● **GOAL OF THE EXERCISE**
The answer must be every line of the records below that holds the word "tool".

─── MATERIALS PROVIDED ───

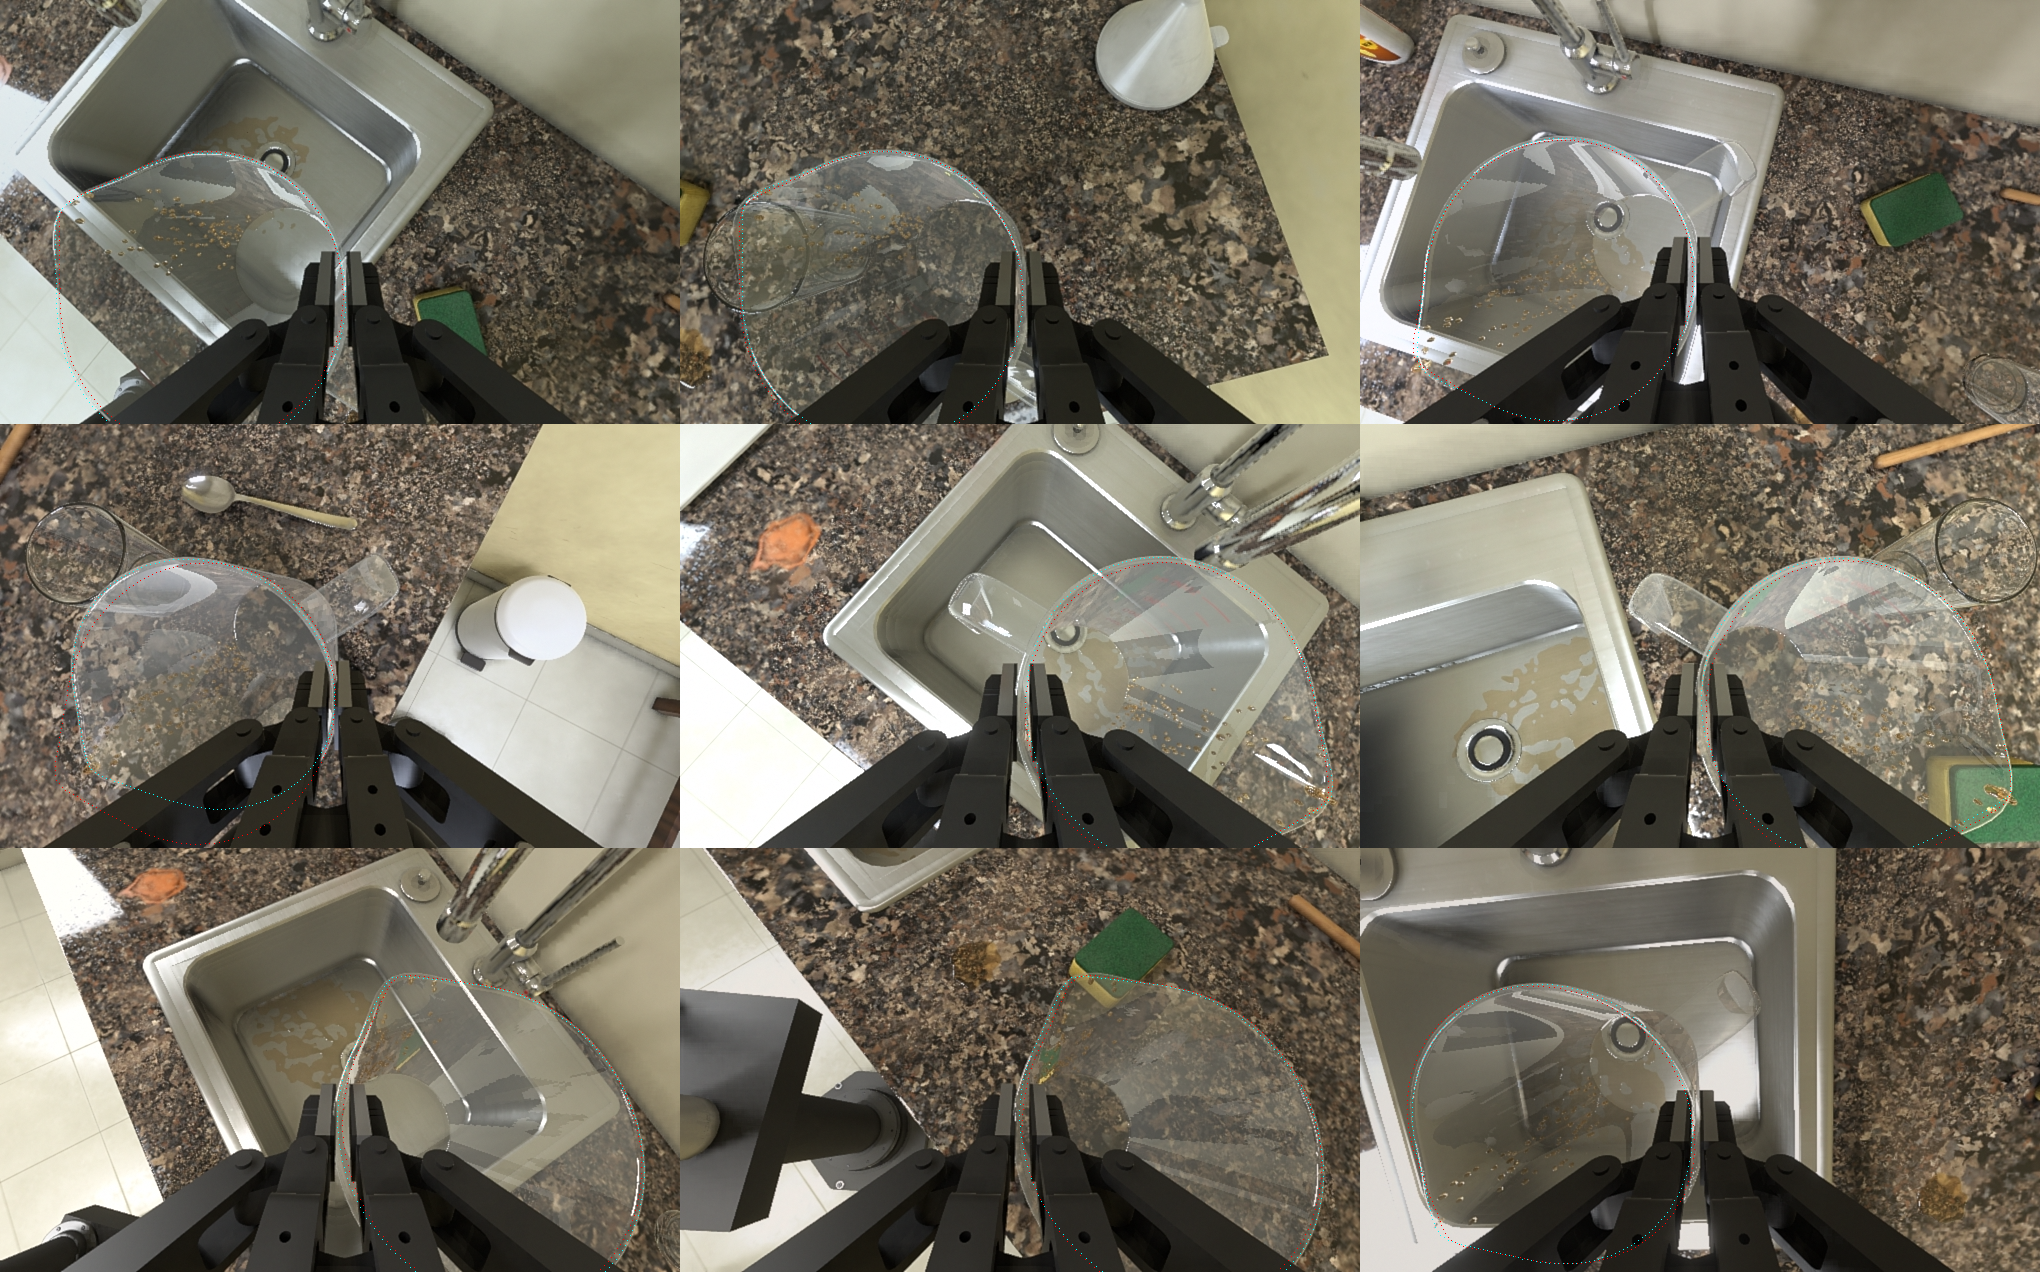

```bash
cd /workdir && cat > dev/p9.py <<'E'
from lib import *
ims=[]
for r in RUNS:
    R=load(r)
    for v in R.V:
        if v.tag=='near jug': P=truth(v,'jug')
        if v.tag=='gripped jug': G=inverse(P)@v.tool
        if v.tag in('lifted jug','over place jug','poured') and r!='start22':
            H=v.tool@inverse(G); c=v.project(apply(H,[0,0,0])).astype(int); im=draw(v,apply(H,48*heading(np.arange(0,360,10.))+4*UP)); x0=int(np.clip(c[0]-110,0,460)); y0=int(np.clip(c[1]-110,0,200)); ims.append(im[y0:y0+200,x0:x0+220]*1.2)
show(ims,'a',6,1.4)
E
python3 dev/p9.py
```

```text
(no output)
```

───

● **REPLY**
        if v.tag=='gripped jug': G=inverse(P)@v.tool
            H=v.tool@inverse(G); c=v.project(apply(H,[0,0,0])).astype(int); im=draw(v,apply(H,48*heading(np.arange(0,360,10.))+4*UP)); x0=int(np.clip(c[0]-110,0,460)); y0=int(np.clip(c[1]-110,0,200)); ims.append(im[y0:y0+200,x0:x0+220]*1.2)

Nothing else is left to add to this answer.